Понимал ли это Николай?
Во всяком случае, события декабря 1825 года и января следующего года — мятеж черниговцев — оказались сильным уроком. О постоянных крестьянских волнениях он тоже знал. Знал, что уже десять лет правительство живет меж двух опасностей — со стороны недовольной части дворянства и со стороны озлобленного крестьянства.

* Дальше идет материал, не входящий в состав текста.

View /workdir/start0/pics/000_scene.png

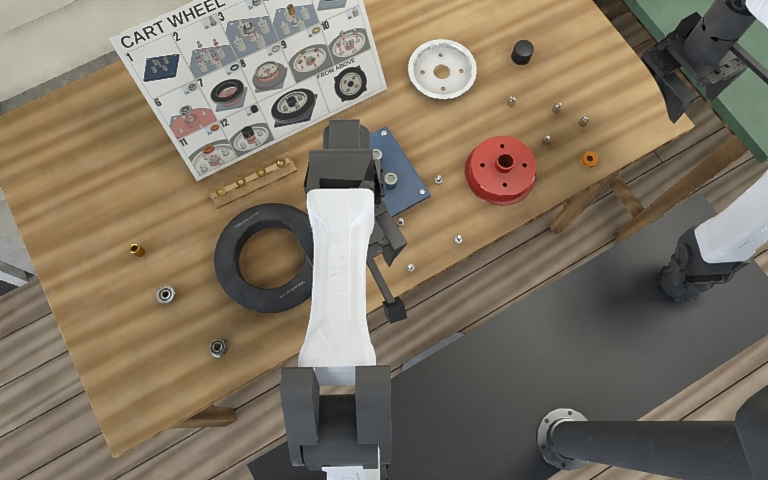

Он не верил, что казни и ссылки лета двадцать шестого года покончили с дворянской фрондой, как не верил и в целительную силу воинских команд, подавлявших крестьянские мятежи.
Не менее напряженно, чем кто бы то ни было, император Николай искал способов замирить страну.
Через сто с лишним лет после смерти основателя империи, создателя той жесткой и неуравновешенной системы, внутри которой на одном полюсе стоял самодержец с малой группой клевретов (и вместе они обладали гигантской властью), на другом — миллионы крестьян, не имевших вообще никаких прав, а между ними дворянство, испытывавшее давление и снизу и сверху и до поры блокировавшееся в массе своей с верхами из страха перед мужицким топором и дубиной, — через сто с лишним лет после смерти отца могучей бюрократии, призванной сделать систему устойчивой, император Николай начал догадываться, что ни одно из ранее применявшихся его предшественниками средств сегодня уже не действенно и надо искать что-то новое и сильное.